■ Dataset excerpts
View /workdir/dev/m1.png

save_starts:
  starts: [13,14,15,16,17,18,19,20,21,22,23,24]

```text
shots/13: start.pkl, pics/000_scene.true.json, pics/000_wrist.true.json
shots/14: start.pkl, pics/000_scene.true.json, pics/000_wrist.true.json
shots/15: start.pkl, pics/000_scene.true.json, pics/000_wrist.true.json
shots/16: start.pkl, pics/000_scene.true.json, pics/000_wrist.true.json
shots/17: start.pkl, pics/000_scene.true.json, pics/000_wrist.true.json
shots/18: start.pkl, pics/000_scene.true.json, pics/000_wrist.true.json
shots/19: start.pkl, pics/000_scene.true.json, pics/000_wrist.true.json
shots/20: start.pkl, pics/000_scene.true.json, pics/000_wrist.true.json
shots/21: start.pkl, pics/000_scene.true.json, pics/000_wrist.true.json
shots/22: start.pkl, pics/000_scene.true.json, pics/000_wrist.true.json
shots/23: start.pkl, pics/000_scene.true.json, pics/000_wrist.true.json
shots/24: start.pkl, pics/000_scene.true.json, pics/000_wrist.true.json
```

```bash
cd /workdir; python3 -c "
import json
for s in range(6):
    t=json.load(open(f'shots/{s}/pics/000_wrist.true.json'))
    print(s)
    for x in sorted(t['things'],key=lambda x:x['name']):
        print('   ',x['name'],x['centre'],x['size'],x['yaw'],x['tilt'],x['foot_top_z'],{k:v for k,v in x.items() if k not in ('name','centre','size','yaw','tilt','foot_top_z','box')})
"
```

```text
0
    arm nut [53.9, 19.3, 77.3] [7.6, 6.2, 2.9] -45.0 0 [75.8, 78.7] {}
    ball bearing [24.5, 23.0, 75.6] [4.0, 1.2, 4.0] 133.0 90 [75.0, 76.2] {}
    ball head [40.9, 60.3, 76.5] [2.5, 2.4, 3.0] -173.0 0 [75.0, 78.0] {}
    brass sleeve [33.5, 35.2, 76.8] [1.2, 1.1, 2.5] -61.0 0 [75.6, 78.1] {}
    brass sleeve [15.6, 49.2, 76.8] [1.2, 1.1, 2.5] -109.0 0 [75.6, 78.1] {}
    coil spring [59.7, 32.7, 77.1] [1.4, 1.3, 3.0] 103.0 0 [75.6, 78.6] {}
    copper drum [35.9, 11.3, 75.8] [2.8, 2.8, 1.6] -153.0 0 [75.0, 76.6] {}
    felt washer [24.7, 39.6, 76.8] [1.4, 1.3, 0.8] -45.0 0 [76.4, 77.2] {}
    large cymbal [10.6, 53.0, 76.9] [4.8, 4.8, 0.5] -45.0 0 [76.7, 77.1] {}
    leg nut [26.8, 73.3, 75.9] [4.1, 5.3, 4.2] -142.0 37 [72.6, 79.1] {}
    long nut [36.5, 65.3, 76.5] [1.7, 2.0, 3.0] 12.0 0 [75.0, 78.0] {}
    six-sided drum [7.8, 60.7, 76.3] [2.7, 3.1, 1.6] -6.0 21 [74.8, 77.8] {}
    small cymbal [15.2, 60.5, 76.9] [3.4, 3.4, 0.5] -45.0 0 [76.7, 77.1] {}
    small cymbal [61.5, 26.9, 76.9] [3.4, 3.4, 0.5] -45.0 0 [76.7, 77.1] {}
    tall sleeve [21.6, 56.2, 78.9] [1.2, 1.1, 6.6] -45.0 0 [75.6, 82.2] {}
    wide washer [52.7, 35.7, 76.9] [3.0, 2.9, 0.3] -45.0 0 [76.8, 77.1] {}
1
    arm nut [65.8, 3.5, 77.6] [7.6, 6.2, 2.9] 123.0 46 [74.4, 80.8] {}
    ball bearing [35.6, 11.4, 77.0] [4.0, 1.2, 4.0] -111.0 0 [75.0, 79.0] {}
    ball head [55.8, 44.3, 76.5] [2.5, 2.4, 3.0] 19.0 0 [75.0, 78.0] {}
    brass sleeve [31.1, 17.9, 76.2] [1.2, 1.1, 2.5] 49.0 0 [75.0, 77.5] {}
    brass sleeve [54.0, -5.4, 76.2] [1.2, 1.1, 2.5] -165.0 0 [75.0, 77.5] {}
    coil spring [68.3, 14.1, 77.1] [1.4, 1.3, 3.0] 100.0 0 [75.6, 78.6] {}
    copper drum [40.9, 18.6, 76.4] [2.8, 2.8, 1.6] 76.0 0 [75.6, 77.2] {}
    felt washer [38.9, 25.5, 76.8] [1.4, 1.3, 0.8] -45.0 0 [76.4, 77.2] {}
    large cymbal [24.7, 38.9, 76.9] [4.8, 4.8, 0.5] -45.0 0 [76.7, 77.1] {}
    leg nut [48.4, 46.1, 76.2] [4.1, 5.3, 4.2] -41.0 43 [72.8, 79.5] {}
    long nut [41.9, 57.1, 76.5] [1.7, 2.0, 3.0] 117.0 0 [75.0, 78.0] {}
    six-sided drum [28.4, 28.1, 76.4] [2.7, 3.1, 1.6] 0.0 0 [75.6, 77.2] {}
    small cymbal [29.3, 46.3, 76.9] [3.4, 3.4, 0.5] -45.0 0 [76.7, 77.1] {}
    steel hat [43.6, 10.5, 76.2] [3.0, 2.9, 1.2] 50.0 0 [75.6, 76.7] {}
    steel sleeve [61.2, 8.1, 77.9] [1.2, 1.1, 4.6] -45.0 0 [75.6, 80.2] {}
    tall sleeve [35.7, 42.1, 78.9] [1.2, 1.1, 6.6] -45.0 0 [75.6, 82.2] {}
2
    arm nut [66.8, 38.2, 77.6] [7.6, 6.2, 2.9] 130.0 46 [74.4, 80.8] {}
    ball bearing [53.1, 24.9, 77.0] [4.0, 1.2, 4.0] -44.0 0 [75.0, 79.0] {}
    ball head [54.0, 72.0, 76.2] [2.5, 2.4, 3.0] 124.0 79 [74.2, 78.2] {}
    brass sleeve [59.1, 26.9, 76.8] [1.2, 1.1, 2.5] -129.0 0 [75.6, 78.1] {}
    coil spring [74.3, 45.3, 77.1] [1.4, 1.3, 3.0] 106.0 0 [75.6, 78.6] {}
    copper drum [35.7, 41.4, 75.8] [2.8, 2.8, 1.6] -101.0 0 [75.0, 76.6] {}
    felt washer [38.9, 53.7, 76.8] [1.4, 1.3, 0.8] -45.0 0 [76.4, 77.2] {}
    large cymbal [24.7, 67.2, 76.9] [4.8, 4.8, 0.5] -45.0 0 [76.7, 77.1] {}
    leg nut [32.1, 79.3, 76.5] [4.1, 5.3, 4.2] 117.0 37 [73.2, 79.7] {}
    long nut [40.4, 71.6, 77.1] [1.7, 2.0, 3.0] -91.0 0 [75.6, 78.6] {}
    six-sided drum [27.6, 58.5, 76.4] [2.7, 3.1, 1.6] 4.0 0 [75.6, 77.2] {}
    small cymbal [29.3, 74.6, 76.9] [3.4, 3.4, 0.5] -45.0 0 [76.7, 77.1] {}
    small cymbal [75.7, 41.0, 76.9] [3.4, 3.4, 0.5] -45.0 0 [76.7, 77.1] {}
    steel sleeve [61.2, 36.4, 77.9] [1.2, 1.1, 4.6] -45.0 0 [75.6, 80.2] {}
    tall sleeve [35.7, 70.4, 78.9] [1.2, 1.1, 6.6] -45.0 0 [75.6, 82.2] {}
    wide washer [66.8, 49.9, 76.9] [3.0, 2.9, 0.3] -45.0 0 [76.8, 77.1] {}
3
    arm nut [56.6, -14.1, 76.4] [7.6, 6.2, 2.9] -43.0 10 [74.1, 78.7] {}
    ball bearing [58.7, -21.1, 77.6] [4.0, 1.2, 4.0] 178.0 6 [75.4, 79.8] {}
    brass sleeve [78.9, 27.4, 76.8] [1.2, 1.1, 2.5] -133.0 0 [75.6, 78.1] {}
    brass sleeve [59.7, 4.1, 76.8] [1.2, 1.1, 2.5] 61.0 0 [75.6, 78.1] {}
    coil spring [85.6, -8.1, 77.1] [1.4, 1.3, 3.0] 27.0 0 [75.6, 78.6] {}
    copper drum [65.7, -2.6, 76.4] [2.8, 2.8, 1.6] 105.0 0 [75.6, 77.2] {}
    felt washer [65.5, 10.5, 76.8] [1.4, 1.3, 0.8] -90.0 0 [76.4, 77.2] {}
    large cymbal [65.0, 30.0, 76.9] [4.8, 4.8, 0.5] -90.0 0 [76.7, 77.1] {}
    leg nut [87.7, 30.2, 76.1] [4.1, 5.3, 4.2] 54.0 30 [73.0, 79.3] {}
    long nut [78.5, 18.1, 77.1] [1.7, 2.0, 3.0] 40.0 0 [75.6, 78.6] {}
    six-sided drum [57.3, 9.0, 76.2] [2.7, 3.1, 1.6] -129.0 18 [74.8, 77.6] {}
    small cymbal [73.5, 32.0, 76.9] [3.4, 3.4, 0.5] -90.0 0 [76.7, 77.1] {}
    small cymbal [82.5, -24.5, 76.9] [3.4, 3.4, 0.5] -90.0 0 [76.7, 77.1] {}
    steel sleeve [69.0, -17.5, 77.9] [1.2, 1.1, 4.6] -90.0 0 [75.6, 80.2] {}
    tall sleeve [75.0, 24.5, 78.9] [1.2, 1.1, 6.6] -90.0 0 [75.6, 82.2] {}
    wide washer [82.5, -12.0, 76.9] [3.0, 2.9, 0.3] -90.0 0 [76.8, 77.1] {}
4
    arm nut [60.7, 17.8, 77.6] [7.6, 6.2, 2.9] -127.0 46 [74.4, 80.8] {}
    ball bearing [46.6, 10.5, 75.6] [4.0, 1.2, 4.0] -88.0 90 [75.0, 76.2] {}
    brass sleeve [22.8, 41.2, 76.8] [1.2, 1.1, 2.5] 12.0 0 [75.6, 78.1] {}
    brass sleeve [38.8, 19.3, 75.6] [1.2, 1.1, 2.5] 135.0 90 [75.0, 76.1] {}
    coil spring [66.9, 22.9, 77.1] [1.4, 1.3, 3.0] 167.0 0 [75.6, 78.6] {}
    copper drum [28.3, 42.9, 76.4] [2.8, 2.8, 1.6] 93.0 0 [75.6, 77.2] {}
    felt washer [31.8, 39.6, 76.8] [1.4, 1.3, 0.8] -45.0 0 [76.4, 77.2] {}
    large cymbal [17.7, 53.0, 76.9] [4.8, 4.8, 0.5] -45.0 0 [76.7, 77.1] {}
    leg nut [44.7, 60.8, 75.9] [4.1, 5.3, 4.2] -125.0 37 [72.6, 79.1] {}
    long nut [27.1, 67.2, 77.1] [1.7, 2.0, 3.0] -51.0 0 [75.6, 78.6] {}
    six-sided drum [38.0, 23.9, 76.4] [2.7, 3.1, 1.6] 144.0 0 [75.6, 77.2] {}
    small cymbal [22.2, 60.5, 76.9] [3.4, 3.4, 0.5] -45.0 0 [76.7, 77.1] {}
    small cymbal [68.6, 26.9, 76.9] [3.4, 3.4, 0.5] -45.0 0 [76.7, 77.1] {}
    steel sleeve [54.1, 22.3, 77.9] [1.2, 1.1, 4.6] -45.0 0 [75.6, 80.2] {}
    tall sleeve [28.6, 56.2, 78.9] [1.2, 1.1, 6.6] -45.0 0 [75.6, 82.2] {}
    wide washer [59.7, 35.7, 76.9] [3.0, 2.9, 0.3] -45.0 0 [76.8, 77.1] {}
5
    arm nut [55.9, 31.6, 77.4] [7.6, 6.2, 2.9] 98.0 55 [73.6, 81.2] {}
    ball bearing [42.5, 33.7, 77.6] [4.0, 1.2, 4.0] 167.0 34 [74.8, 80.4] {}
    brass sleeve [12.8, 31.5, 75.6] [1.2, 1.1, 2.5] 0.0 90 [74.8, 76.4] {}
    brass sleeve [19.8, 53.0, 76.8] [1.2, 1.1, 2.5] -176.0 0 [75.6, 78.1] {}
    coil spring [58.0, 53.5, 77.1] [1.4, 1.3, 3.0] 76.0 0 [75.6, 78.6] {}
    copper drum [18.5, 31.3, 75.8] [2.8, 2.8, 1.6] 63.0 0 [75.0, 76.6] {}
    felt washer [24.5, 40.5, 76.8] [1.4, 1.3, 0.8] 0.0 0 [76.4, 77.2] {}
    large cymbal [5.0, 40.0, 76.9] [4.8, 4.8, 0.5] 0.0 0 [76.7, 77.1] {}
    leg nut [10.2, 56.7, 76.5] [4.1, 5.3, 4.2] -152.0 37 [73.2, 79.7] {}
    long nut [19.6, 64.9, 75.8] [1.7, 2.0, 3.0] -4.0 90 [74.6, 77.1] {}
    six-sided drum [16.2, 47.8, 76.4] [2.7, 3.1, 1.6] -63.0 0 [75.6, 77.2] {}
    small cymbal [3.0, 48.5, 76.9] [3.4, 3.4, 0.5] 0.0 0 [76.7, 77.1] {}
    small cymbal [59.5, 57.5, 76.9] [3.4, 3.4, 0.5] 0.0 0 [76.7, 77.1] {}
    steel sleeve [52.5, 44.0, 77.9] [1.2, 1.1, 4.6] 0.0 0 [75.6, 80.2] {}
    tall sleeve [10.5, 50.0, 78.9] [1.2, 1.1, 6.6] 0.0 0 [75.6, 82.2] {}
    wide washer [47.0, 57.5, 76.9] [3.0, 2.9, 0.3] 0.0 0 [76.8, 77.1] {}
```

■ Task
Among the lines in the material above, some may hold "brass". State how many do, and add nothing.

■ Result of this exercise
11